Publiquement et en privé, "une pression considérable a été appliquée sur certains Etats, par les plus hauts responsables du gouvernement américain, et je suis sûr que cela continuera", assure à l'AFP Daniel Benjamin, à l'Université Dartmouth, coordinateur antiterroriste du département d'Etat, sous la houlette d'Hillary Clinton, de 2009 à 2012.
   
En juin 2013, les dirigeants du G8 ont affirmé leur refus de payer des rançons en cas d'enlèvements de leurs ressortissants. En janvier dernier, à l'initiative de Londres, le Conseil de sécurité de l'ONU a adopté une résolution similaire.
   
Sans effet apparent: selon le décompte de Reporters sans Frontières, 12 journalistes étrangers ont été libérés par l'EI --vraisemblablement grâce à des rançons. L'Italie l'a quasiment confirmé officiellement, et selon une enquête du New York Times, l'Espagne, l'Autriche, la France, et la Suisse ont versé des dizaines de millions de dollars à Al-Qaïda pour libérer des otages ailleurs qu'en Syrie.
   
Deux journalistes américains (James Foley, Steven Sotloff), un travailleur humanitaire britannique (David Haines) et plusieurs journalistes syriens ont été exécutés par l'EI. Une exception: l'Américain Peter Theo Curtis, libéré en août par la branche syrienne d'Al-Qaïda.
   
  

Consensus politique
   
Quelques voix s'élèvent pour que les Etats-Unis réexaminent leur politique de non-paiement de rançons.
   
Les vidéos des décapitations "ont fait plus de mal que ce qu'aurait fait le paiement de rançons", a plaidé lundi Sarah Shourd, détenue en Iran de 2009 à 2011, sur CNN.
   
Elle évoque une Américaine de 26 ans, dont le nom est gardé secret, pour qui l'EI aurait demandé 6,6 millions de dollars:  "est-ce un montant trop élevé pour sauver la vie de cette femme?"
   
La mère de James Foley, Diane, a raconté dans plusieurs interviews comment elle et son mari avaient commencé à lever des fonds pour une rançon, défiant les avertissements du gouvernement.

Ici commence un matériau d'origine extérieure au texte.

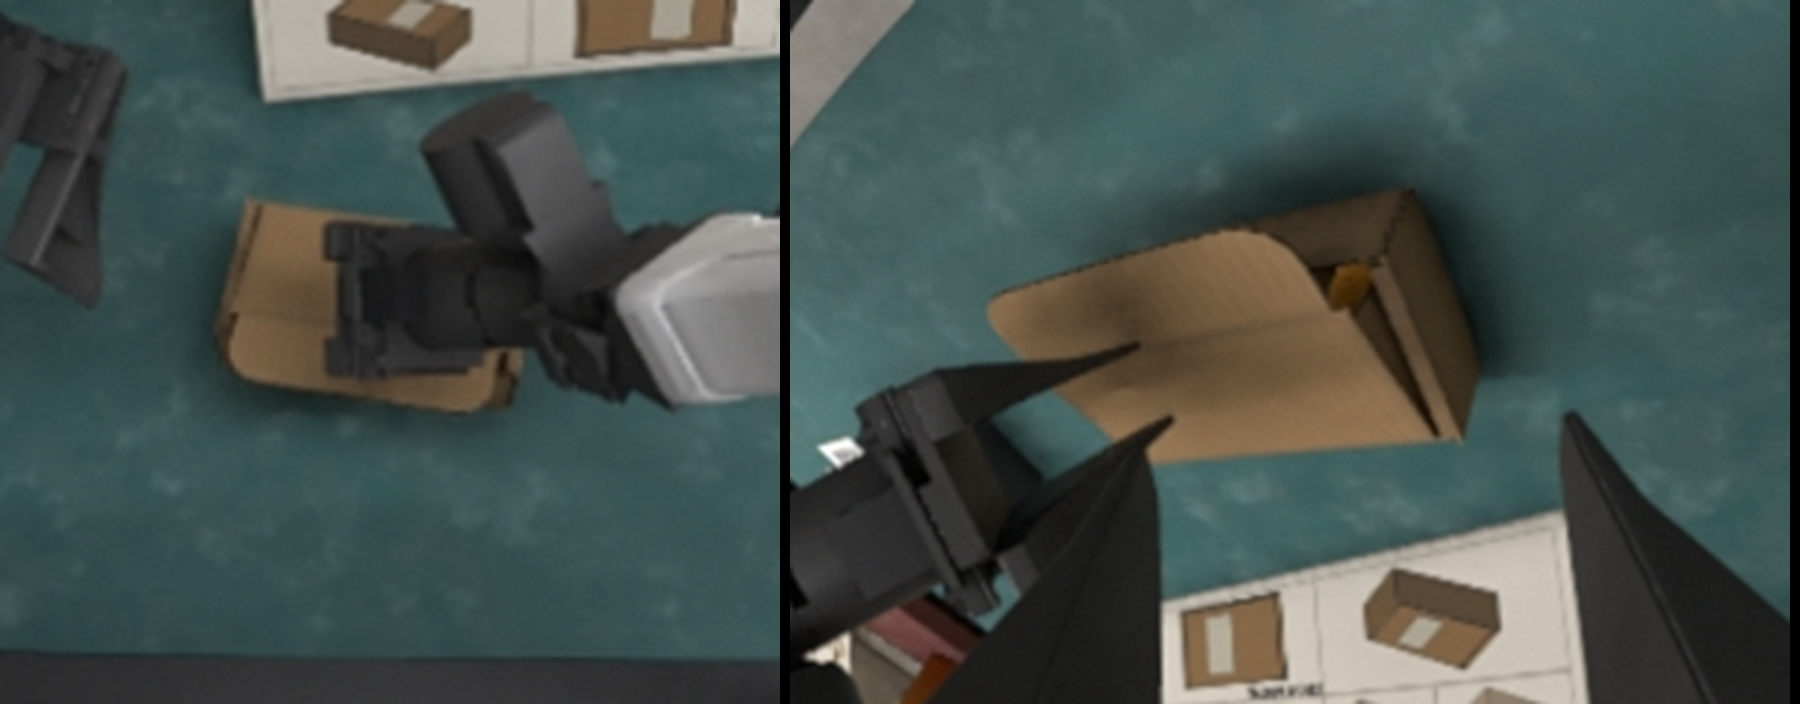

En définitive, l'inflexibilité américaine a condamné son fils, accuse-t-elle.
   
Des responsables assurent que la position américaine a dissuadé Al-Qaïda ou l'EI d'enlever des Américains. Mais Matthew Levitt, du Washington Institute, souligne que la valeur des otages américains et britanniques n'est pas forcément pécuniaire --le montant délirant de la rançon réclamée pour James Foley, 100 millions d'euros, en est selon lui la preuve. "Ils cherchent une forte récompense en terme de propagande", dit à l'AFP cet expert, haut responsable antiterroriste du Trésor de 2005 à 2007.
   
La Maison Blanche et le Premier ministre britannique ont martelé que les décapitations ne changeraient rien à leur ligne.
 Même consensus au Congrès américain. Des parlementaires interrogés par l'AFP reconnaissent le dilemme moral et partagent la douleur des familles, mais s'interdisent tout revirement.
"Les Français ne devraient pas payer de rançons, mais ça les regarde, et je suis très impressionné par leur volonté de combattre l'islam radical", dit diplomatiquement le sénateur républicain Lindsey Graham. "Mais je continue à penser que c'est une mauvaise idée".
   
Une fin de non-recevoir qui tranche avec le vif débat déclenché par l'échange en mai de cinq détenus talibans contre le soldat américain Bowe Bergdahl, retenu cinq ans en Afghanistan.
"Il est intéressant que le public américain se soit investi dans ce débat et ait soulevé des questions difficiles, alors qu'à côté la question des rançons ne semble pas intéresser grand monde", commente Julianne Smith. "C'est curieux".